That was certainly the case in the concert. The orchestral texture had a kind of translucence that worked not only for Mozart and Dvorák but also for the two Carter pieces (though Carter hadn’t intended this particular configuration of players). More concise than Levine’s overly ambitious first concert as director designate two years ago, this program also paralleled it: they both had Mozart, Dvorák, and two contemporary pieces. Everything he chose this time, he said, was "based on a kind of energy" — they were "presentation" pieces rather than works of interior soul searching (in fact, all works that make extensive use of fanfares).

This year’s Mozart was the Paris Symphony, No. 31, which the BSO last did in Boston 17 years ago. The performance was stylish yet vigorous, mercurial, full of dramatic contrasts, even complex (those unexpected modulations into shadowy minor keys) without being fussy or showy, weighty without sounding heavy.
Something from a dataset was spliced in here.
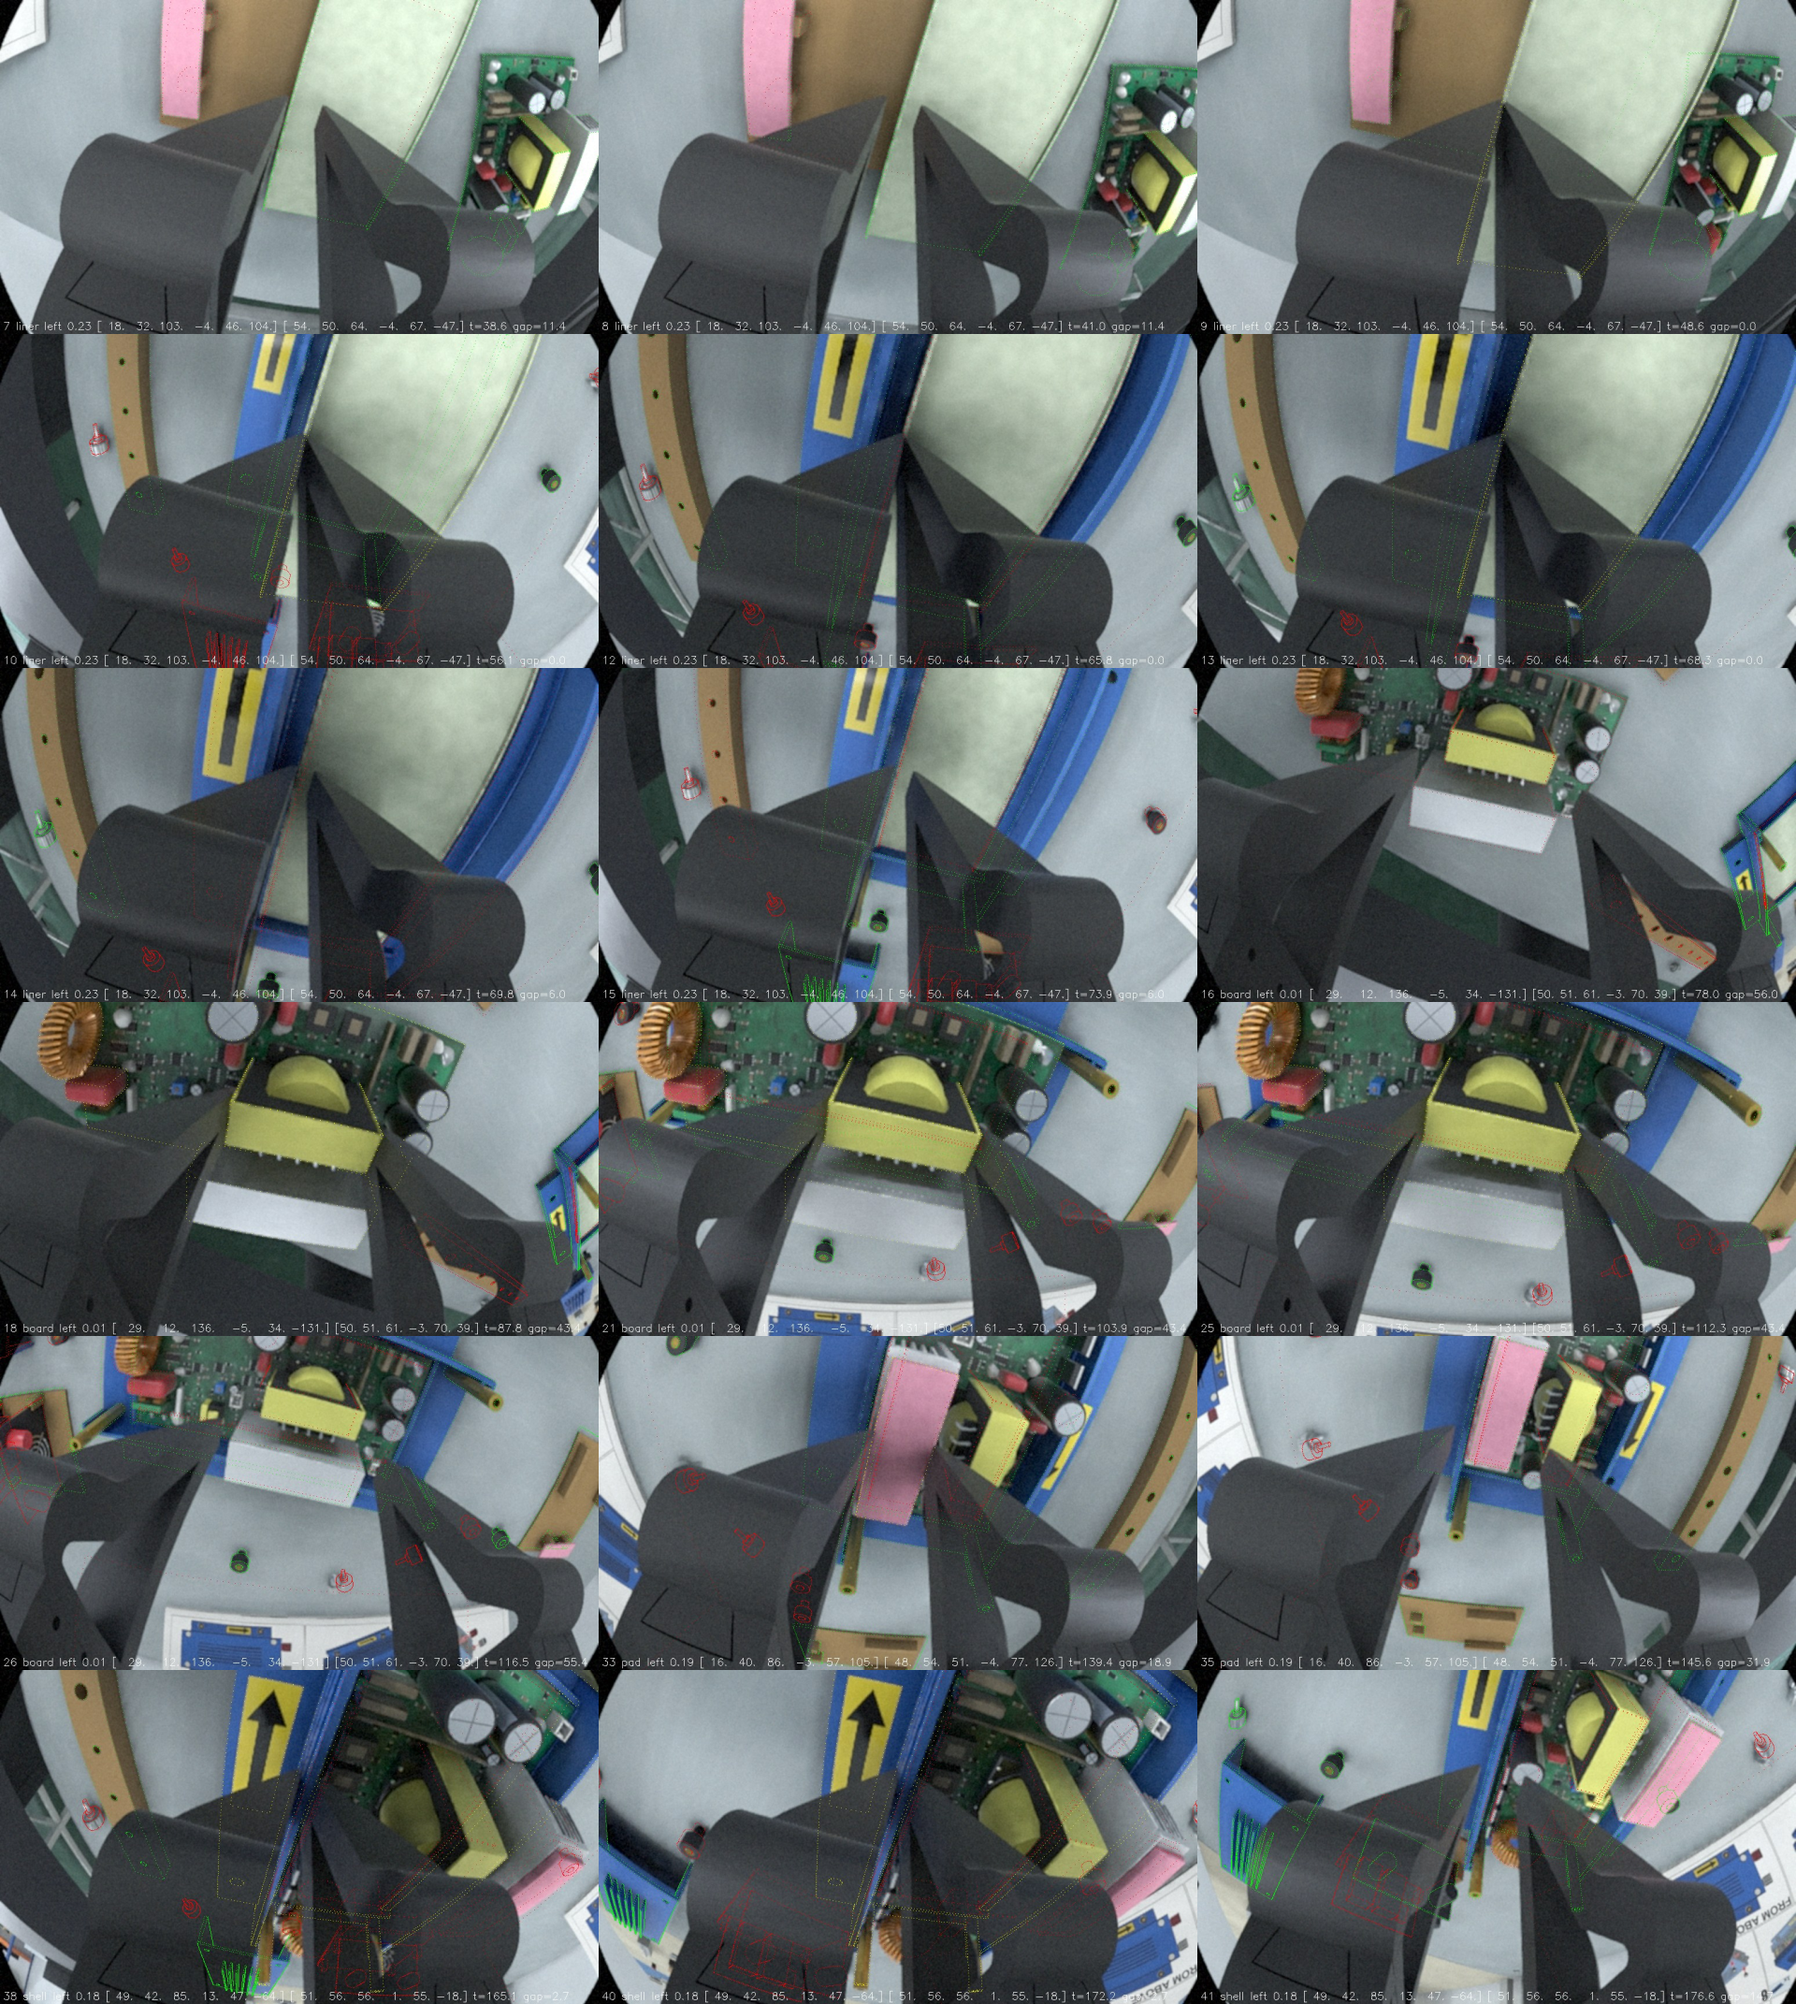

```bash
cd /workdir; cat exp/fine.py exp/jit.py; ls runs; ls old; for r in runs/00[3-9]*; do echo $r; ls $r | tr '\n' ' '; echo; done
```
The strings glowed, practically iridescent. In the third movement, you could hear the theme circling the string sections. Timothy Genis’s timpani playing, at the rear of the stage, way over on the audience’s right, had (like everything else) just the right buoyancy. Conducting undemonstratively from a chair on the podium, Levine virtually disappeared into the music.

Dedicated to Levine, Carter’s new Micomicón (an Ethiopian kingdom made up to delude Don Quixote) was completed last year, when the composer was 94. A prelude to his Symphonia in four tightly organized sections that feel completely spontaneous, the piece lasts less than three minutes, and it would take longer than that to describe how brimming with incident and invention it is. But it sets up the entire Symphonia: Sum fluxae pretium spei ("I am the prize of fleeting hope," a phrase from Richard Crashaw’s Latin poem "Bulla"), and especially its 15-minute first movement, Partita (Italian for "sporting match"), which was composed in 1993 as an independent piece. In both, we follow (or we are) the "bulla" ("bubble") as it races or lingers over ever-changing landscapes, facing dangers and seductions. Single instruments — chirping piccolo, pounding timpani, searching English horn — get challenged, interrupted, drowned out; yet they persist, and the bubble keeps moving on. Is "Micomicón" the kingdom of the mind itself, the deranged mind of the creator (or of the listener?), with all its unanticipated fantasies?

Micomicón starts with a crash of cymbals and a trumpet fanfare and ends in a dying whisper of strings. Partita (Allegro fantastico) also begins with an explosion, stays ominous and agitated even longer, then gets very playful before its abrupt end. A night passage of slow-dancing intimacy was particularly sensual and mysterious in Levine’s hands. His ardent advocacy surely made these pieces as exciting to play as they were compelling to hear. Opening night, the audience saved its biggest cheer for the spry 95-year-old composer, who was sitting in the first balcony next to the stage. In November, we’ll get to hear how Micomicón and the entire astonishing three-movement Symphonia work together. (Present at the Friday matinee was James Bolle, who two years ago at Sanders Theatre, with his Monadnock Festival Orchestra, led the American premiere of the Symphonia.)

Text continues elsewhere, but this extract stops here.